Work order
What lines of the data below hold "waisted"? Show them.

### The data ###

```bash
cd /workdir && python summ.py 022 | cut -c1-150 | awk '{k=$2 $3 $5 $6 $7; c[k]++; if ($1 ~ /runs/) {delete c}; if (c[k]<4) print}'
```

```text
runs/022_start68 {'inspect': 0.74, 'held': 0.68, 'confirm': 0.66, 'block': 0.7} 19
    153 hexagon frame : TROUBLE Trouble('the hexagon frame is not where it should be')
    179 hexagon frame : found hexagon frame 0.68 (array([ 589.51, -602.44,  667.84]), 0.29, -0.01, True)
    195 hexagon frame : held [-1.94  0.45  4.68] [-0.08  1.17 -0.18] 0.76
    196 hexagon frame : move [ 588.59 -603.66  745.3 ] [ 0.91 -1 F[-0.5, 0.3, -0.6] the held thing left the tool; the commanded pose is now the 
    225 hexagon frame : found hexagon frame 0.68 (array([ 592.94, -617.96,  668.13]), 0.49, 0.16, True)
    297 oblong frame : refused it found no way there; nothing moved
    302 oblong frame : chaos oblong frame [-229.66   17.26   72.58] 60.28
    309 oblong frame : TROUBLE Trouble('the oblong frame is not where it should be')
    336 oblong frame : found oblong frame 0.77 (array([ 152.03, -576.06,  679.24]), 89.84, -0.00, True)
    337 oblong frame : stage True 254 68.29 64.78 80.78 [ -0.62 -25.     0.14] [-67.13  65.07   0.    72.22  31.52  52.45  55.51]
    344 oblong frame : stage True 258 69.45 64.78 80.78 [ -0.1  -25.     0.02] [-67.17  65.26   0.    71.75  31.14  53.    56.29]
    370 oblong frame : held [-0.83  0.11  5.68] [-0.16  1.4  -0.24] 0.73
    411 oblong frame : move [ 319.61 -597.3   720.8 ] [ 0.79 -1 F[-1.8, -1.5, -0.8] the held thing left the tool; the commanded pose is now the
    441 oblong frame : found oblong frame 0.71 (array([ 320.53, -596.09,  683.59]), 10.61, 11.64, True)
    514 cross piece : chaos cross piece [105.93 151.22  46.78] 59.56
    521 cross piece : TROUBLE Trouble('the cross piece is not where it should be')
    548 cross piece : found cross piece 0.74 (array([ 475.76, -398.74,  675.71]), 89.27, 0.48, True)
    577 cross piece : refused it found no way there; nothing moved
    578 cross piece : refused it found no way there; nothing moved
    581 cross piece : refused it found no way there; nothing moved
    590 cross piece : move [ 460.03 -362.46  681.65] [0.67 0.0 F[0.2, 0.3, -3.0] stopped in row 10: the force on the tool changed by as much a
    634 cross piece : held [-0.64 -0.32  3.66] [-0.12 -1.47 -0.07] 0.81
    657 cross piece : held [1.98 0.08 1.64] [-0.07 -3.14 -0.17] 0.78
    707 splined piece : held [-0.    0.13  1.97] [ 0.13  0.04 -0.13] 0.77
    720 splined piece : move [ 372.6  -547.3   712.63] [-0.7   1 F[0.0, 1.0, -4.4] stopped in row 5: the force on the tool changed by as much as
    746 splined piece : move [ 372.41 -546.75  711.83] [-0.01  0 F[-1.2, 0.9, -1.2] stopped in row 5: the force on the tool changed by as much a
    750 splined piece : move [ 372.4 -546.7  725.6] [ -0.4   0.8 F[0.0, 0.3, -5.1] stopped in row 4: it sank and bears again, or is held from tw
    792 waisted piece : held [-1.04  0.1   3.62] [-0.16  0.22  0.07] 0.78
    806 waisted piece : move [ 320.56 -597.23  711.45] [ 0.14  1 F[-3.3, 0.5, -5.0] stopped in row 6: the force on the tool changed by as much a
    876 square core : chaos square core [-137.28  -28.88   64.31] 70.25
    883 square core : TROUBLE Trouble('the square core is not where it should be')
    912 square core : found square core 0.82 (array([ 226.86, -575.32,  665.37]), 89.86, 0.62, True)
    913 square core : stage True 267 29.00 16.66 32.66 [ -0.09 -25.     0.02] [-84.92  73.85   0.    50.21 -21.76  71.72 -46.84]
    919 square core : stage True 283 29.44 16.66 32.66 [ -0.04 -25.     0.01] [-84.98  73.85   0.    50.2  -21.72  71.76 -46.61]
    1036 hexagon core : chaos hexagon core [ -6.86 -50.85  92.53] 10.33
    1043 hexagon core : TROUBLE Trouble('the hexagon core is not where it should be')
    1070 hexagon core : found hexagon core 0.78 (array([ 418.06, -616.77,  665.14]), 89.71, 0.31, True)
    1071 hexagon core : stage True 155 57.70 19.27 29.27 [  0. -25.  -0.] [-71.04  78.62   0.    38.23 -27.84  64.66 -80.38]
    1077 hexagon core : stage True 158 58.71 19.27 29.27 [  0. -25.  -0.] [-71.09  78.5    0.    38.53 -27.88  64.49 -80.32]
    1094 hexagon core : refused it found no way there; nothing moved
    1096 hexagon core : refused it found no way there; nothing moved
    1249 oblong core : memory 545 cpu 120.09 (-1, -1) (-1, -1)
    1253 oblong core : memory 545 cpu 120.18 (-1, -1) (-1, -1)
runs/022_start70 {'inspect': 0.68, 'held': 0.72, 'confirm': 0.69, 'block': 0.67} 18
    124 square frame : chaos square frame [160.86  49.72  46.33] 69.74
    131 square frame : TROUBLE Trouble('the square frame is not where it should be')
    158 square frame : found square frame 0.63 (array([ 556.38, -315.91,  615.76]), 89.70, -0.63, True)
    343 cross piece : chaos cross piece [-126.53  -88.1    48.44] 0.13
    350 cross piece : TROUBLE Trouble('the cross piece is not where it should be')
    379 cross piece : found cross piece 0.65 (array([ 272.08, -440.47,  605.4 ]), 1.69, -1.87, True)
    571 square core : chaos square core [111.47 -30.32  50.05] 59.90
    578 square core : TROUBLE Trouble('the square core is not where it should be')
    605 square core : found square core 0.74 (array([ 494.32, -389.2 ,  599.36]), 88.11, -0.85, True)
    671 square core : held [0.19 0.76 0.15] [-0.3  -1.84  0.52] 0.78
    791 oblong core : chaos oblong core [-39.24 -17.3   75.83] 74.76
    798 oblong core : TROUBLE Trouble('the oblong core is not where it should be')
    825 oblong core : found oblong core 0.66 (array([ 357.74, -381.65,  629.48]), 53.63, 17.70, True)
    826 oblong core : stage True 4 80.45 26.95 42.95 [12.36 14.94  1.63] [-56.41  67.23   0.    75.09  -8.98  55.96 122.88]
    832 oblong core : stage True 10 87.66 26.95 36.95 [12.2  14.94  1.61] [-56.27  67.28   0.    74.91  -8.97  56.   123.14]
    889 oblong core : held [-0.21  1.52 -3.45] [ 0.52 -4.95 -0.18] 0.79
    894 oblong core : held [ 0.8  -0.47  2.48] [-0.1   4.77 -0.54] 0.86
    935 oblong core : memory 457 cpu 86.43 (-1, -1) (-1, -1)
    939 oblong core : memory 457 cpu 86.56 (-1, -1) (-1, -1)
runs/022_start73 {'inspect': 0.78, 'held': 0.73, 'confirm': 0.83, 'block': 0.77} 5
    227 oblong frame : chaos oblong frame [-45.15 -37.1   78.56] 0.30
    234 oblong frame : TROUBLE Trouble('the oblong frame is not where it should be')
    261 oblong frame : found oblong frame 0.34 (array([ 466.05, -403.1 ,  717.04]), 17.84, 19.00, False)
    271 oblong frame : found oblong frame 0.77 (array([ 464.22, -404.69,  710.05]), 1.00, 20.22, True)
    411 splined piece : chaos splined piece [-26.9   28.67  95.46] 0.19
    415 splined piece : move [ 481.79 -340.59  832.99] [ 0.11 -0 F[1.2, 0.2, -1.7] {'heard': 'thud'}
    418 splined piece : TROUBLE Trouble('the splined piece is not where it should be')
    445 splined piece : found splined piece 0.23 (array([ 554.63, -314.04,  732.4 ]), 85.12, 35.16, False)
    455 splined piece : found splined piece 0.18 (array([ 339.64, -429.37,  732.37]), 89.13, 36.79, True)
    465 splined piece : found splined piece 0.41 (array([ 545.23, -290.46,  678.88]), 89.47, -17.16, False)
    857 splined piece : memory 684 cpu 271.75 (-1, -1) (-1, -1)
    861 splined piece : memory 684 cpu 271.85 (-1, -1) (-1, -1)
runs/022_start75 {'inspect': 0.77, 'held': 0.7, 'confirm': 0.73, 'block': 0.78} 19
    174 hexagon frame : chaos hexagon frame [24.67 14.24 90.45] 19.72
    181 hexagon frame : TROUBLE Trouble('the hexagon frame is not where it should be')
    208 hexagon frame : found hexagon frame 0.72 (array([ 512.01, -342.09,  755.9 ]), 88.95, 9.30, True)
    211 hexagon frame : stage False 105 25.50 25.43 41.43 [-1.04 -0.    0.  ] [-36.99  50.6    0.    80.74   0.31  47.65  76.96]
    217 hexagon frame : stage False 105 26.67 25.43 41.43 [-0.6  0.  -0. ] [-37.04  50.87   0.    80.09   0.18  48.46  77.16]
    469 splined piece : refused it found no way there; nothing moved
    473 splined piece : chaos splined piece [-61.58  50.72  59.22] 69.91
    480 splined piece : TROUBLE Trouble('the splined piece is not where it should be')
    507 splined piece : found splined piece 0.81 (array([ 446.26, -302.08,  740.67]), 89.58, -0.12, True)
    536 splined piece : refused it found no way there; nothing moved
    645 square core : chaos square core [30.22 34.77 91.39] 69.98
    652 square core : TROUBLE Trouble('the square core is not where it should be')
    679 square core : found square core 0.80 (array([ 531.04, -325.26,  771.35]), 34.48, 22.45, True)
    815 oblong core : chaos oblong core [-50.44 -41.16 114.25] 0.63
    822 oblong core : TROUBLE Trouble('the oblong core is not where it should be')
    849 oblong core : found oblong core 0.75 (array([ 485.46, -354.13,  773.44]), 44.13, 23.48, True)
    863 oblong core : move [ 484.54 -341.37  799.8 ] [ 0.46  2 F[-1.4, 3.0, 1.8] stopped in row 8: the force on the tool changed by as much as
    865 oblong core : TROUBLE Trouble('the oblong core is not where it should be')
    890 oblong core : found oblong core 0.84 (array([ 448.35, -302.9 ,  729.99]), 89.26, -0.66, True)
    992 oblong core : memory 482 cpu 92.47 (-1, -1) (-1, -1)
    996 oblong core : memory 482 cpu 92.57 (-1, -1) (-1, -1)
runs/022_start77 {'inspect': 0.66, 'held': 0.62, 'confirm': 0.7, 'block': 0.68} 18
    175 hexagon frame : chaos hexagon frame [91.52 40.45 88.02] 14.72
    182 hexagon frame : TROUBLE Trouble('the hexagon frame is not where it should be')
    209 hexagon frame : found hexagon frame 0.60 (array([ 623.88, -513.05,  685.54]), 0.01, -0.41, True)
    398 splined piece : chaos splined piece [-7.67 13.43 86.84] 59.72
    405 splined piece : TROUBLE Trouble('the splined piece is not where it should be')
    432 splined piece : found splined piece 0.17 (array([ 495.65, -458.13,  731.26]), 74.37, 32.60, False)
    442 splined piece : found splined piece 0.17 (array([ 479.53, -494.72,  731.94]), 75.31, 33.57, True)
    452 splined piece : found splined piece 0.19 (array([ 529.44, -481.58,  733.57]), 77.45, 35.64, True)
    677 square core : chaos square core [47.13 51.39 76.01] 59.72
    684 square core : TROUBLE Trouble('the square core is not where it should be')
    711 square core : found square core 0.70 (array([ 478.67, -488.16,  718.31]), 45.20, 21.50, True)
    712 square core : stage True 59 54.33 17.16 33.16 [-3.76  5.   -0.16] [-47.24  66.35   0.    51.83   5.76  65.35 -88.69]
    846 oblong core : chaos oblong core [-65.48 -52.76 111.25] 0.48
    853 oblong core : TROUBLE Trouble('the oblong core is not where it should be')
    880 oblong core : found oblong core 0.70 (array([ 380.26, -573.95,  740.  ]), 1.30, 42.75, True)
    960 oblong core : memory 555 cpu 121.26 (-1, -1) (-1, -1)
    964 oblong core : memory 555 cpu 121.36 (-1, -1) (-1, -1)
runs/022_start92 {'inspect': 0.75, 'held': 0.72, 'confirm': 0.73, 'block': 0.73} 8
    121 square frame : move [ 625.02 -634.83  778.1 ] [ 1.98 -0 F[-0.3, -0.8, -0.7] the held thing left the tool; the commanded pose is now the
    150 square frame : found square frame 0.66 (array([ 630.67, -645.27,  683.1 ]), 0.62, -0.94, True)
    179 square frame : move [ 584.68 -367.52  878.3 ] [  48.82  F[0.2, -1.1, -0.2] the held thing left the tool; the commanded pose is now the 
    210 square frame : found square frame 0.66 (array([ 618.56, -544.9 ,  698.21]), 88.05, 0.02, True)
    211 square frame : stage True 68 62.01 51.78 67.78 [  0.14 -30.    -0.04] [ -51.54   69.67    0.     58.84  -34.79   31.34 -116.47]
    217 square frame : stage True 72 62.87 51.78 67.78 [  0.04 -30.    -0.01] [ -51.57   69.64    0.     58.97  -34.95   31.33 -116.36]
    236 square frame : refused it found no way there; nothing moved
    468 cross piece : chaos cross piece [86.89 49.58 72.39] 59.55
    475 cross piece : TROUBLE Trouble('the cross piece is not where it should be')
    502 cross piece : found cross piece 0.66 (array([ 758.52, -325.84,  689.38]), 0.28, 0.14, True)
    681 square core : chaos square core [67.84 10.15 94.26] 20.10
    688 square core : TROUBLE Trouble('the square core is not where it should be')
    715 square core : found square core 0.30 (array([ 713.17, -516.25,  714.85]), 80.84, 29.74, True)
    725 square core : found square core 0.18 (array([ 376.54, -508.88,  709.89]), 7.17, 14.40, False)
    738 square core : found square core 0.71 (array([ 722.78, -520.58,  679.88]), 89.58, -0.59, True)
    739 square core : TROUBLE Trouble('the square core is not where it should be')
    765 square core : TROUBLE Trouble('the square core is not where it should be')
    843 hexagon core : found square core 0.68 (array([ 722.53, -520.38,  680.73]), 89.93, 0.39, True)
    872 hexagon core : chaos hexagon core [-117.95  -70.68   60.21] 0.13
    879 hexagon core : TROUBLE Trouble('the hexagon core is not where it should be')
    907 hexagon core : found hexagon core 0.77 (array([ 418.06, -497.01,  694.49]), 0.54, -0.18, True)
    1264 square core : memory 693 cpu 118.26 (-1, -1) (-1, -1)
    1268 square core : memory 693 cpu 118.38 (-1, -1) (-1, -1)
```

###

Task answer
    792 waisted piece : held [-1.04  0.1   3.62] [-0.16  0.22  0.07] 0.78
    806 waisted piece : move [ 320.56 -597.23  711.45] [ 0.14  1 F[-3.3, 0.5, -5.0] stopped in row 6: the force on the tool changed by as much a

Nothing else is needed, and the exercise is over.